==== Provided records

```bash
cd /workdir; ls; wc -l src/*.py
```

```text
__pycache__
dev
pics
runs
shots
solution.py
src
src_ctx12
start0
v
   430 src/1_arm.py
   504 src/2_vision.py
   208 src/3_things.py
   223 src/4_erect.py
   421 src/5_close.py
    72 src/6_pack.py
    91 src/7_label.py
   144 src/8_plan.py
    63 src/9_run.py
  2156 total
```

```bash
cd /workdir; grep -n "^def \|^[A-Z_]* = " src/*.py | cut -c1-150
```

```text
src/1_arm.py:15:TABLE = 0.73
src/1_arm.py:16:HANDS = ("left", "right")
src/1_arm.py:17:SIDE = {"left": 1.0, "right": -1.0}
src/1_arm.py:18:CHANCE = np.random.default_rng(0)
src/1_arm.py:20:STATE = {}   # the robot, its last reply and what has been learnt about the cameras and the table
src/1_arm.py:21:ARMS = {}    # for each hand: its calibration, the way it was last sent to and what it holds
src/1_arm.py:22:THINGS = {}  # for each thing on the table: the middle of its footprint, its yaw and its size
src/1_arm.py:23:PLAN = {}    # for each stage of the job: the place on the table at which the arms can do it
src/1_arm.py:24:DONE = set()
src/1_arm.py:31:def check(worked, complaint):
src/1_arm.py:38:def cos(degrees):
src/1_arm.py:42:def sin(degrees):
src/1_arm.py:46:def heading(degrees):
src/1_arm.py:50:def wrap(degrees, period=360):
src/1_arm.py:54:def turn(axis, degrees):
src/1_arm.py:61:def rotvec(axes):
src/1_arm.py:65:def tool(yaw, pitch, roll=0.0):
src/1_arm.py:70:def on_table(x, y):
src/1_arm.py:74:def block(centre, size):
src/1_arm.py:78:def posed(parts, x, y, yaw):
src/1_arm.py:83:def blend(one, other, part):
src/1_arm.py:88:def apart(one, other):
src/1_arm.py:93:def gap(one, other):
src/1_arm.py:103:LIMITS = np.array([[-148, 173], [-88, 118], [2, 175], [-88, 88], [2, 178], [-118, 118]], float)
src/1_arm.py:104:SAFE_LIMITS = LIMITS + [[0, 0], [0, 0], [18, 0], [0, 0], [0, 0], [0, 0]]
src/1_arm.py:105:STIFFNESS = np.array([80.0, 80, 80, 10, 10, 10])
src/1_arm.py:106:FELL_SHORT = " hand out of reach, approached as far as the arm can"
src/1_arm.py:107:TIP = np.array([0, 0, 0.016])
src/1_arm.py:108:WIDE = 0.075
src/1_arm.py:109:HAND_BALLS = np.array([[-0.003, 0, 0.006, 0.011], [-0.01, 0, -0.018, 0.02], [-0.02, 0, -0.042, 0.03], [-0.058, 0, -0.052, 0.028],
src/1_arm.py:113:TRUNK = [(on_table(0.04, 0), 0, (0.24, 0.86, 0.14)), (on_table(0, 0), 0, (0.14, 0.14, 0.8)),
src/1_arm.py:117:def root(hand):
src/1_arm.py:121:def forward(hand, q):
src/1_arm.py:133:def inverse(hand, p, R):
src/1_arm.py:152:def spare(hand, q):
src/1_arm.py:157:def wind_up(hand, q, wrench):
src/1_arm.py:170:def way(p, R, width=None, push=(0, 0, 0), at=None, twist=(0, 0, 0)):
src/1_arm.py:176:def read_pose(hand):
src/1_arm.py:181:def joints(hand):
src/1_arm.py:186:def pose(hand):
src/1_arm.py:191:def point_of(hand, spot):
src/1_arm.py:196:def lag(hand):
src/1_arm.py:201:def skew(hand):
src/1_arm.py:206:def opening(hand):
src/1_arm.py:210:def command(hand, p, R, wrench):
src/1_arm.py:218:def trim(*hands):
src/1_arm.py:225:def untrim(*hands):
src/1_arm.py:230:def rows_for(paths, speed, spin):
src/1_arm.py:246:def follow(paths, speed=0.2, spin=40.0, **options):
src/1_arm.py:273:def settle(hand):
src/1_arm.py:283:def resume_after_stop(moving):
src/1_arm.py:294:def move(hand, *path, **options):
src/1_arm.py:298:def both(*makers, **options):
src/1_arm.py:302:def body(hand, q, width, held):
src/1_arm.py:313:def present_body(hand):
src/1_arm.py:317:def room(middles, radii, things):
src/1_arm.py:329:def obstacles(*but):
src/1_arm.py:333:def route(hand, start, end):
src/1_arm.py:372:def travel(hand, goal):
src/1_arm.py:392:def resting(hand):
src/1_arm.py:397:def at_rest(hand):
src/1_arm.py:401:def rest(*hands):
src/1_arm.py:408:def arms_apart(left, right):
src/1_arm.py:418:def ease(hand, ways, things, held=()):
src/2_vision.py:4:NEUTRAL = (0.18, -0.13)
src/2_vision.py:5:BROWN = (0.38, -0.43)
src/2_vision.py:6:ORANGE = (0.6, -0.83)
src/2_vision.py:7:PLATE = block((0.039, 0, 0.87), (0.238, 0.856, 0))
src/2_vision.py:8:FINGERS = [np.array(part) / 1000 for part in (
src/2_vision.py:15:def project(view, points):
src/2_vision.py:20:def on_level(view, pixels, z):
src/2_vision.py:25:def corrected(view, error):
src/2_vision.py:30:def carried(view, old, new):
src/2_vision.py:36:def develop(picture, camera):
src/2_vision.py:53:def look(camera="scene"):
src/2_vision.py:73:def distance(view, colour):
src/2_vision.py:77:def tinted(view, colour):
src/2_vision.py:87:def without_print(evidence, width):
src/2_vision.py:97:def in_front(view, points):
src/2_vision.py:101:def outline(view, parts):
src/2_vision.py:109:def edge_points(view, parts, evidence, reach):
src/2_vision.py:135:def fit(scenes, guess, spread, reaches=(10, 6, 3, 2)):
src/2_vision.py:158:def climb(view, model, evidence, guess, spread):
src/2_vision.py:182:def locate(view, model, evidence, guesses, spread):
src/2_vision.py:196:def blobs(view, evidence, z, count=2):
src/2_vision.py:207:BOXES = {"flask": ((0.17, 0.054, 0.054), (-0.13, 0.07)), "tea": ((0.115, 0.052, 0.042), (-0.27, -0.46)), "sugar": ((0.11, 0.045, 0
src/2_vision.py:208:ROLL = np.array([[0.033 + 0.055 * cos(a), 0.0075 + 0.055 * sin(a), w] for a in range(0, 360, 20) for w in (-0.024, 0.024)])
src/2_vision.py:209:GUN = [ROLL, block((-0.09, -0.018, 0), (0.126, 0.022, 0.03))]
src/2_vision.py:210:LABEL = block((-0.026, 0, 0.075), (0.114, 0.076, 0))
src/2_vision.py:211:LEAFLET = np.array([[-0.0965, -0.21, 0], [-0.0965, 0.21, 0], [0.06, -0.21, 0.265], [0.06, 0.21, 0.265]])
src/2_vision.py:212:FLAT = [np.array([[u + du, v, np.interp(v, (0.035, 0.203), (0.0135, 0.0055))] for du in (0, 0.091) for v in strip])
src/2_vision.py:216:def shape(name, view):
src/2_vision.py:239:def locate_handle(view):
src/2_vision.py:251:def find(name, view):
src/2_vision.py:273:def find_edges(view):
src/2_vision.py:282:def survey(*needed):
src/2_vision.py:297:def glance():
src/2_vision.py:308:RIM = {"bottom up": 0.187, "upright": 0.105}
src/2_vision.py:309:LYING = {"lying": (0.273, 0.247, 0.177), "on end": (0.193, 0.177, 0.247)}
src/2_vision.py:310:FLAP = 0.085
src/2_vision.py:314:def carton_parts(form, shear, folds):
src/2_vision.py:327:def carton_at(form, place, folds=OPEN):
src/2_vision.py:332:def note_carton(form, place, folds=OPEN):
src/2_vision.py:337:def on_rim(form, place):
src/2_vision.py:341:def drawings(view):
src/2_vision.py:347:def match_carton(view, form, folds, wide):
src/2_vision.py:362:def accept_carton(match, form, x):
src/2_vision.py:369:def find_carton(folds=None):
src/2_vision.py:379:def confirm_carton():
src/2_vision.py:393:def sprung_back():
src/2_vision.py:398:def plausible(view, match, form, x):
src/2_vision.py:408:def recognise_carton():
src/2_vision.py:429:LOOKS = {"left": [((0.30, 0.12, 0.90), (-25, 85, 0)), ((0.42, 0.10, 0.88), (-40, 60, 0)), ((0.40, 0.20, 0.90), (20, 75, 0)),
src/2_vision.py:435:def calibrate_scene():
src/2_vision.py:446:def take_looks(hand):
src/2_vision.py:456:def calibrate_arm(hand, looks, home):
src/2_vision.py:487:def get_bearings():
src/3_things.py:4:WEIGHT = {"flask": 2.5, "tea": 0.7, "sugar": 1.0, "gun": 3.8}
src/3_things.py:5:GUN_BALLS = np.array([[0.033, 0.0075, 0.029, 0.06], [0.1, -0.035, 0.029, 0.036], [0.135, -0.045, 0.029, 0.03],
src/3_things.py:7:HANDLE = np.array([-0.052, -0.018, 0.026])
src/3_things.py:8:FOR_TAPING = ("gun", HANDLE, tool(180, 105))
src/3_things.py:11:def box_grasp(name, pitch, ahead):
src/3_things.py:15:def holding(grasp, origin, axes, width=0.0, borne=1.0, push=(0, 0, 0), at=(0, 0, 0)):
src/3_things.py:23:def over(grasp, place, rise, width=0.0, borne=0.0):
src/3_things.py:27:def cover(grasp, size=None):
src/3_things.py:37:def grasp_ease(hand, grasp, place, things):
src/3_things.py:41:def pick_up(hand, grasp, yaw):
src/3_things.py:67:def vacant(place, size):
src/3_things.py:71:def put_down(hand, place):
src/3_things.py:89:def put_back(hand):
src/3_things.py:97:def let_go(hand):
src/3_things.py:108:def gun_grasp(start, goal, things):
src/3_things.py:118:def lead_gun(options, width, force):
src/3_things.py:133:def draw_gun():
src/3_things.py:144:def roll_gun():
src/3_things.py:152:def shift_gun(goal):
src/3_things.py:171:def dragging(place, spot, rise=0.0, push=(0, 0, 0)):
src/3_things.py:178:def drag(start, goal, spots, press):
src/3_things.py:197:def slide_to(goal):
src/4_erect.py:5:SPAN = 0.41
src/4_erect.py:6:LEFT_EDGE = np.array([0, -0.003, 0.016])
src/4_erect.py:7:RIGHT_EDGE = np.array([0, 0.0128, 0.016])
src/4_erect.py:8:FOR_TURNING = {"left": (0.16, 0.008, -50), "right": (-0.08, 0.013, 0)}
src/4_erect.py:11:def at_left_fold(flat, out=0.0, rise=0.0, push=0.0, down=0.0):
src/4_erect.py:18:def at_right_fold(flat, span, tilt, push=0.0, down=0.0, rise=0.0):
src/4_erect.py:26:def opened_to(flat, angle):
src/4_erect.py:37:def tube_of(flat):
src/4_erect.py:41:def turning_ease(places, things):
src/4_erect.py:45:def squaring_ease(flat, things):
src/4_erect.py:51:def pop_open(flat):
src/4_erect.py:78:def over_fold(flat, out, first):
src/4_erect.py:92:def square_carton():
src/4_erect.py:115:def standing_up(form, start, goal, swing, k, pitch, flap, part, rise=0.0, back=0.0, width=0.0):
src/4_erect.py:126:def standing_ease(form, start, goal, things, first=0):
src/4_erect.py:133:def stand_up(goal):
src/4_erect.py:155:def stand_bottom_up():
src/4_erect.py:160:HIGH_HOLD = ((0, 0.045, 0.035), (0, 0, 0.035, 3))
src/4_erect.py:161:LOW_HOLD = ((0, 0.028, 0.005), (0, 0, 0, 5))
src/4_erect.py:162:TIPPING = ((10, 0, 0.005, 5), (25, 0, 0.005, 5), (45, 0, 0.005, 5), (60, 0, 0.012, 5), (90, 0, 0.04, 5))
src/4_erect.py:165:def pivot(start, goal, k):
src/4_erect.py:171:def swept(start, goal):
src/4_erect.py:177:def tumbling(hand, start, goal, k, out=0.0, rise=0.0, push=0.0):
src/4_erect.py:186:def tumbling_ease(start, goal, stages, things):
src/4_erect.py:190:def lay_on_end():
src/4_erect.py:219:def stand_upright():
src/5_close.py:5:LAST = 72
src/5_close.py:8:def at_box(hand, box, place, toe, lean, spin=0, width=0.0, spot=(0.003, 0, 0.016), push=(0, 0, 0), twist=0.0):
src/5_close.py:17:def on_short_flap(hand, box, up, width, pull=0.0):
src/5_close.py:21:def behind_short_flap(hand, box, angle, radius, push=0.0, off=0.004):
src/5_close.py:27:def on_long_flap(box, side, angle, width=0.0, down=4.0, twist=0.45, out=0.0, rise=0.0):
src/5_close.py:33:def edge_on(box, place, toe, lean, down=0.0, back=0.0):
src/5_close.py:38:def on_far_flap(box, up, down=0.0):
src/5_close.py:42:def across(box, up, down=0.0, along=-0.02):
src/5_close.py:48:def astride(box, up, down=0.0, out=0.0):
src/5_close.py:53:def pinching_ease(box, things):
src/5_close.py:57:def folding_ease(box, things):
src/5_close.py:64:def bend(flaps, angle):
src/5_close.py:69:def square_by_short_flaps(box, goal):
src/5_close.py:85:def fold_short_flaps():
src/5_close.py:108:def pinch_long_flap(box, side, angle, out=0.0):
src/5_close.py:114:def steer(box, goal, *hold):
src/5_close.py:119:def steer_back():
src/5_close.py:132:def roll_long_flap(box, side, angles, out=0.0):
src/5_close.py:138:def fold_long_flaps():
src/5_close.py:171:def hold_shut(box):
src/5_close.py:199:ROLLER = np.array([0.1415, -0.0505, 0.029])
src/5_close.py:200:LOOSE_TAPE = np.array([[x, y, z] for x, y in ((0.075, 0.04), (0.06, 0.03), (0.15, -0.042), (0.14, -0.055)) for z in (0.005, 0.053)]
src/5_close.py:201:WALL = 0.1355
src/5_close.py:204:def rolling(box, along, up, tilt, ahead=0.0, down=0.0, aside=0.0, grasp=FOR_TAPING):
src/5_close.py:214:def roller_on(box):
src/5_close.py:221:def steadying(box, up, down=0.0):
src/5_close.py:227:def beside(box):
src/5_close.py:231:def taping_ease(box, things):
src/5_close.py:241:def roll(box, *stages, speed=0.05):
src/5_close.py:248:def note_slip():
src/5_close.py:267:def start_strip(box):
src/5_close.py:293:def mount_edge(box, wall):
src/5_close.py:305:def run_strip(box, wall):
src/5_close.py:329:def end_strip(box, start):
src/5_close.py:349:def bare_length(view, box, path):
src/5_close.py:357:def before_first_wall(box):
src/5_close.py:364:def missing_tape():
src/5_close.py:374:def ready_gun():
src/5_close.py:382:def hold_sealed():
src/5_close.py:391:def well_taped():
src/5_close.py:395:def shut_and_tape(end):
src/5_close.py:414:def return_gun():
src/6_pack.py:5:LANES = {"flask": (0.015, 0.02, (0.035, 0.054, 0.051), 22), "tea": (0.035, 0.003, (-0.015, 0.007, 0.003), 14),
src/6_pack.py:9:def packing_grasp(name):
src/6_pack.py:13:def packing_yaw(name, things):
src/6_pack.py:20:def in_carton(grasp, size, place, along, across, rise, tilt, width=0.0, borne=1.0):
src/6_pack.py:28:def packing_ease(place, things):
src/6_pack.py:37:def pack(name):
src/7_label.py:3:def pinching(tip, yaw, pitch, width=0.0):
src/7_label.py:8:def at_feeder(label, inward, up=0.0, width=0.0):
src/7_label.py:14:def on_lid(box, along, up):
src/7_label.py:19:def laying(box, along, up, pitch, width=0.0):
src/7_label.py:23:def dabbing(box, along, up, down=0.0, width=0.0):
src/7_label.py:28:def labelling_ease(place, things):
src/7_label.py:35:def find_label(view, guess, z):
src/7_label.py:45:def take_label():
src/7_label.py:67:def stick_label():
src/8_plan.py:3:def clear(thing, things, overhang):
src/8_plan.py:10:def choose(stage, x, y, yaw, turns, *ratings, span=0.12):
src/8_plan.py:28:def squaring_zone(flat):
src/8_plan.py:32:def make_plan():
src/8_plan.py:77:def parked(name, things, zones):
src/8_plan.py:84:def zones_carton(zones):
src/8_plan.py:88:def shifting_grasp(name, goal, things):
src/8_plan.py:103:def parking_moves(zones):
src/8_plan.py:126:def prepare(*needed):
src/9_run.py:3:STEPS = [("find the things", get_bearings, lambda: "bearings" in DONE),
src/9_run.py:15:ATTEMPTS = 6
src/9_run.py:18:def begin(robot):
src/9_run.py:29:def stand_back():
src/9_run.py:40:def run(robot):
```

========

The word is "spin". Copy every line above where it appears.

src/1_arm.py:230:def rows_for(paths, speed, spin):
src/1_arm.py:246:def follow(paths, speed=0.2, spin=40.0, **options):
src/5_close.py:8:def at_box(hand, box, place, toe, lean, spin=0, width=0.0, spot=(0.003, 0, 0.016), push=(0, 0, 0), twist=0.0):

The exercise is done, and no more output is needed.